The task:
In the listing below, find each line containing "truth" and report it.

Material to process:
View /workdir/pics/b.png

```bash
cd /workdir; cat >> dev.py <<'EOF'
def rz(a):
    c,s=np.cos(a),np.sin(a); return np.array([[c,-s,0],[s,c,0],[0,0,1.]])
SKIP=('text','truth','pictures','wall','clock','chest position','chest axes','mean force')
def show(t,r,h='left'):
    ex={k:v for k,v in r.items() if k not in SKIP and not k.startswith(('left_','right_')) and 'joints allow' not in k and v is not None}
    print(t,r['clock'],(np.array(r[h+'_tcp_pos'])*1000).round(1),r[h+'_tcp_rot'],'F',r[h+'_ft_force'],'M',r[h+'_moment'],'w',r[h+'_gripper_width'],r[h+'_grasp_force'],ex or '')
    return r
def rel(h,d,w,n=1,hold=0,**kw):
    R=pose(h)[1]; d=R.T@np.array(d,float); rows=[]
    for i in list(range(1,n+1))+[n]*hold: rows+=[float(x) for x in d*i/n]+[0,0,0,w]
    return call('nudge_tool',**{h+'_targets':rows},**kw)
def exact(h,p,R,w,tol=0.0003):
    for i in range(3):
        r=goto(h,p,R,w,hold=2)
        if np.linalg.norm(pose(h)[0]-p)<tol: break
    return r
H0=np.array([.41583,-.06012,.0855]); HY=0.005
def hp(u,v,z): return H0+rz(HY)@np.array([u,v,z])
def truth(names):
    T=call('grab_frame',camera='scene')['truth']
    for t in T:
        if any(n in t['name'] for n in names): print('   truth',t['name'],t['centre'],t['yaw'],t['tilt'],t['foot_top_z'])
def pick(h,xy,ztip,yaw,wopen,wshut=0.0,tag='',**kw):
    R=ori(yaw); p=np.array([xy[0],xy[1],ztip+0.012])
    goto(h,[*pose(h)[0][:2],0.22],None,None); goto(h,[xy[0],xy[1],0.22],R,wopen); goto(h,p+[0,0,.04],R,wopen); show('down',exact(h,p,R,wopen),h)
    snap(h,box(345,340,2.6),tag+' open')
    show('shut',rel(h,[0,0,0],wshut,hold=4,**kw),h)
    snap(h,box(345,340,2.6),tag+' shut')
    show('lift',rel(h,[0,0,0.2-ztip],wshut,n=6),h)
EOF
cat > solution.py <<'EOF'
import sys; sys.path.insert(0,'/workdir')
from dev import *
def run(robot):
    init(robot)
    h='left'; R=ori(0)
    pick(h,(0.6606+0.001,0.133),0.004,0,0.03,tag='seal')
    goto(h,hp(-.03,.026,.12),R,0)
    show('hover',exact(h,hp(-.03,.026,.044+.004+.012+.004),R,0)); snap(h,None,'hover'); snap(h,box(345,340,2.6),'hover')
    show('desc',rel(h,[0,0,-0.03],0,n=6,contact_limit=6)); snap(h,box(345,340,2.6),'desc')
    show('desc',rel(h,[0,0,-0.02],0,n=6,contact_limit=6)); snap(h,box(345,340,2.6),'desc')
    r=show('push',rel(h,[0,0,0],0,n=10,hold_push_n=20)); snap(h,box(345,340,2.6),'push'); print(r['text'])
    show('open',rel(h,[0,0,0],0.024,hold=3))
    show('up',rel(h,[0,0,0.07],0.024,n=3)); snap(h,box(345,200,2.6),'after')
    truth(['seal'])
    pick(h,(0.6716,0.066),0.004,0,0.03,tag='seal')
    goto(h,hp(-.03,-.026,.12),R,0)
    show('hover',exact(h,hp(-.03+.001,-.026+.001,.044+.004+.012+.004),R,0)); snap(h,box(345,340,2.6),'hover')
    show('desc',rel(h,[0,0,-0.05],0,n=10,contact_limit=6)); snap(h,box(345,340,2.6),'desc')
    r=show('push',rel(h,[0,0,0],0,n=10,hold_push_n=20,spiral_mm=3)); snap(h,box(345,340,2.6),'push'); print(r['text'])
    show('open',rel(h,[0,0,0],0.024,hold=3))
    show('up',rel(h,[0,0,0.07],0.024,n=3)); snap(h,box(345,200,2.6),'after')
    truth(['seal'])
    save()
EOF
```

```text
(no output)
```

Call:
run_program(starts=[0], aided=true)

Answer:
SKIP=('text','truth','pictures','wall','clock','chest position','chest axes','mean force')
def truth(names):
    T=call('grab_frame',camera='scene')['truth']
        if any(n in t['name'] for n in names): print('   truth',t['name'],t['centre'],t['yaw'],t['tilt'],t['foot_top_z'])
    truth(['seal'])
    truth(['seal'])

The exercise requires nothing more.